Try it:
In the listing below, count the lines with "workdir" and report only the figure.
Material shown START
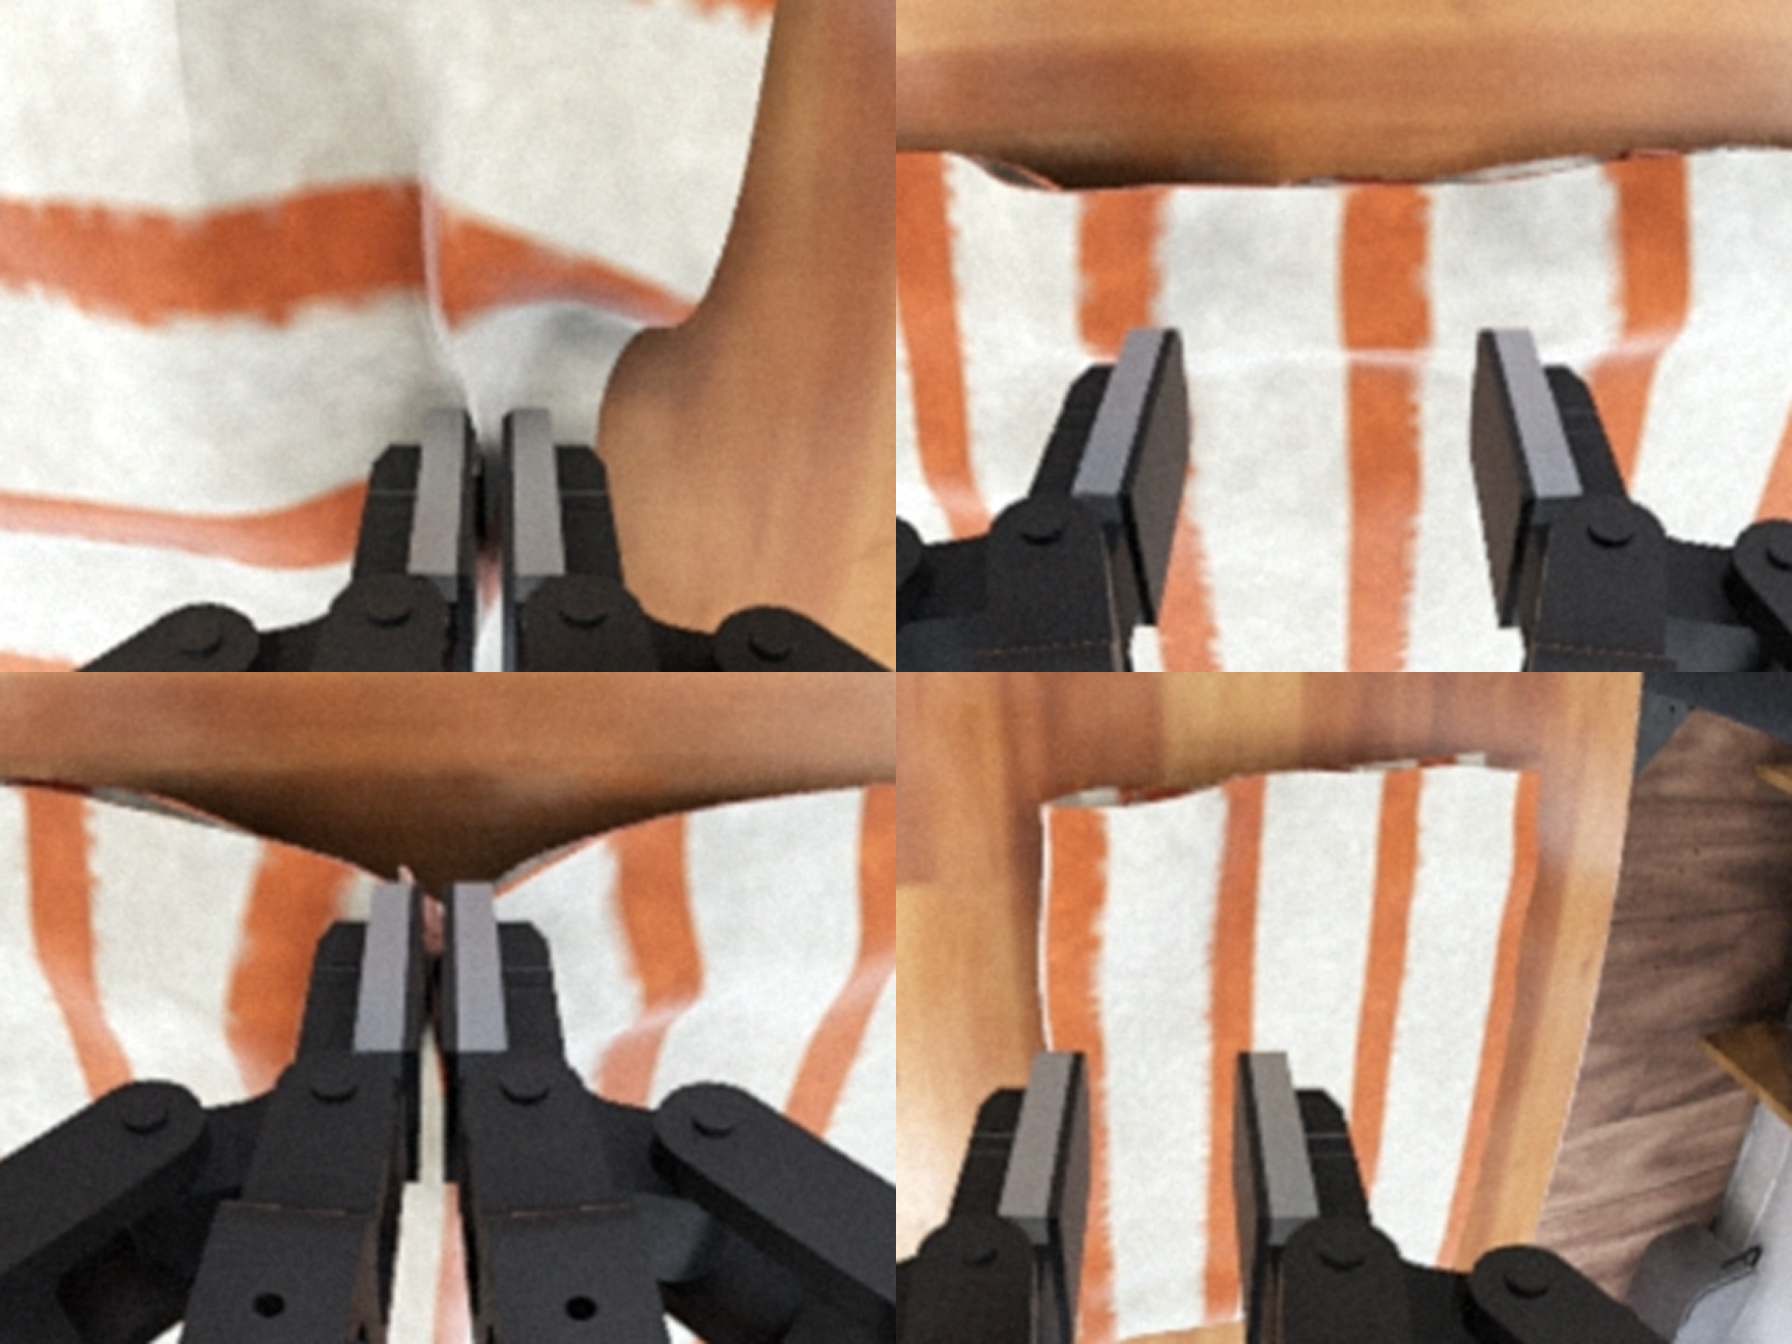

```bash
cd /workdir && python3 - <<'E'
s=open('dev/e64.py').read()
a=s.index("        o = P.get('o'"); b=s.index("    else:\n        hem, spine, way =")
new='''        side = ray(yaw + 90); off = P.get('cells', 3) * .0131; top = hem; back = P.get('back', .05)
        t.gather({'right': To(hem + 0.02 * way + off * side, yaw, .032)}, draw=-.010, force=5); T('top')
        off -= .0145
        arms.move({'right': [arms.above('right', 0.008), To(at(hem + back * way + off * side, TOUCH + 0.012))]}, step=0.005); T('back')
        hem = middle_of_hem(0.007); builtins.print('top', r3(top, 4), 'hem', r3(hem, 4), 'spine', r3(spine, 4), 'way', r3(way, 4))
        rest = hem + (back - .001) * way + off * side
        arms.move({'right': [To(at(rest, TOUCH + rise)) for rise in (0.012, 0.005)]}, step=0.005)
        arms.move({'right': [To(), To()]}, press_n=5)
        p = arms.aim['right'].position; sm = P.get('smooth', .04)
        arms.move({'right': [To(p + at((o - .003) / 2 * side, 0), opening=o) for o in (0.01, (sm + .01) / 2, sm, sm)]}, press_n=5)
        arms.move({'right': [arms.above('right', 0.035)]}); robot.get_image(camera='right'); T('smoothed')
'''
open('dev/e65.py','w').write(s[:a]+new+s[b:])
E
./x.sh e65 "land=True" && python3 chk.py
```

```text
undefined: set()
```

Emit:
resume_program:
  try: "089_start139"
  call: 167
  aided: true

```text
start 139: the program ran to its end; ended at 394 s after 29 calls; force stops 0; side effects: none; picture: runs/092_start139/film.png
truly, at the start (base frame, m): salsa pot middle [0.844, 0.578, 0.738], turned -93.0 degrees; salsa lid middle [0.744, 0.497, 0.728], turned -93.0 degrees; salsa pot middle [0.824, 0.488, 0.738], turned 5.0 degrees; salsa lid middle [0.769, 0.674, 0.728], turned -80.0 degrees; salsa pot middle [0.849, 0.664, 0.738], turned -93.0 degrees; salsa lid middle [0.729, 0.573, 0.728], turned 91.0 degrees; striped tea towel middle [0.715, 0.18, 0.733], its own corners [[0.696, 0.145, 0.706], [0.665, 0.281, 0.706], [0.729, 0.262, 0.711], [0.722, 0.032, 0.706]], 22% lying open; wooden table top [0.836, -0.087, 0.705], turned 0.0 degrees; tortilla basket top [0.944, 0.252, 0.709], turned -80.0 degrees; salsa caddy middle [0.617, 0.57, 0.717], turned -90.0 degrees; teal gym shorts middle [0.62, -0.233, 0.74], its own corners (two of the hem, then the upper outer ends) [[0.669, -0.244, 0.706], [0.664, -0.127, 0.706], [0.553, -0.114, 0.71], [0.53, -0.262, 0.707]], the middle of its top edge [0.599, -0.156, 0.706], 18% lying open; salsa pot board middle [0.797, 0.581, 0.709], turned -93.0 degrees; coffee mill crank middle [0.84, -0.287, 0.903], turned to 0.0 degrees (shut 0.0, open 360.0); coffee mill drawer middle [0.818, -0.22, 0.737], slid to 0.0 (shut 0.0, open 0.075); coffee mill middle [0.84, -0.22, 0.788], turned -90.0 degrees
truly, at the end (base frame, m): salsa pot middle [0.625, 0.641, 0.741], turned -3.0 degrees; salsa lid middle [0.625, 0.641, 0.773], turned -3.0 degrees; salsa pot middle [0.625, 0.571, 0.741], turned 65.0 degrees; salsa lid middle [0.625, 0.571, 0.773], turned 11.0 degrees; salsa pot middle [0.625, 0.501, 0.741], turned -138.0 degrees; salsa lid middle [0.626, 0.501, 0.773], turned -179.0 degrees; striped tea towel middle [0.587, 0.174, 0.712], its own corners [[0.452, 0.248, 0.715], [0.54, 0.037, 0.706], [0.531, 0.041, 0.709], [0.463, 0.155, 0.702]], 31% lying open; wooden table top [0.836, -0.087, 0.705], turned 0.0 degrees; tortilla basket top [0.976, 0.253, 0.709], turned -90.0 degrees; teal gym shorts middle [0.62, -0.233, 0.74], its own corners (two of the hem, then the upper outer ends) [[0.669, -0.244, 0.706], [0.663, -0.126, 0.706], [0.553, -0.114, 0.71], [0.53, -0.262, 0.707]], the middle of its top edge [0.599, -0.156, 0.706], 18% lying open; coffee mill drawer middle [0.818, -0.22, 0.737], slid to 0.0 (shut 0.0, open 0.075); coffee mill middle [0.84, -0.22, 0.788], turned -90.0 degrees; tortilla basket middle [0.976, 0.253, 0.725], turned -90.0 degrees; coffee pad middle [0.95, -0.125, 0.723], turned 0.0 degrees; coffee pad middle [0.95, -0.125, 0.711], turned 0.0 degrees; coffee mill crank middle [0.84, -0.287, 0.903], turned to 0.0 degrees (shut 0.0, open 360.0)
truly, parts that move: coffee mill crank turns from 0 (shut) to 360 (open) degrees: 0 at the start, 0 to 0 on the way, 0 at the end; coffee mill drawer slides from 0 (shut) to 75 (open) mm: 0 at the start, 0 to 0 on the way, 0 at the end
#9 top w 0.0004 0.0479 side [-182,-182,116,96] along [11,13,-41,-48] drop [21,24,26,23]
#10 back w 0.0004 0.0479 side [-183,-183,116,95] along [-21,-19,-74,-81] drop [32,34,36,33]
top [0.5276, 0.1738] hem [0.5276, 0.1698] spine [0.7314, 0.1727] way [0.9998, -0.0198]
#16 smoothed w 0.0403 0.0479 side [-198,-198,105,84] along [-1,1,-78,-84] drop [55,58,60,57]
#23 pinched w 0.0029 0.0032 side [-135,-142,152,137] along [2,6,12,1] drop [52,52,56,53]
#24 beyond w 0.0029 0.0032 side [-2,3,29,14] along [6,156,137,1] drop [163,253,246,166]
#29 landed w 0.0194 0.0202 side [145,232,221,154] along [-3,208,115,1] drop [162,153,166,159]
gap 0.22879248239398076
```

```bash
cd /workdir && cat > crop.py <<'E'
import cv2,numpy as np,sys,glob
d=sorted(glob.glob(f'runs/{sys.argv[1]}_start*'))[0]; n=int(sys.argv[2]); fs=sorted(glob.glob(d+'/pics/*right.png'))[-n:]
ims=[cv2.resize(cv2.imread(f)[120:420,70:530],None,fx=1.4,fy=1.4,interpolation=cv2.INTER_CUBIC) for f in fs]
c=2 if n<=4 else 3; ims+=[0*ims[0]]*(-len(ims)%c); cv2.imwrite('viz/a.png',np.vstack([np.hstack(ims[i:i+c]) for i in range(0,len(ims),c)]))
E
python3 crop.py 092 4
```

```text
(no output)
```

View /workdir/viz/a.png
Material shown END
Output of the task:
3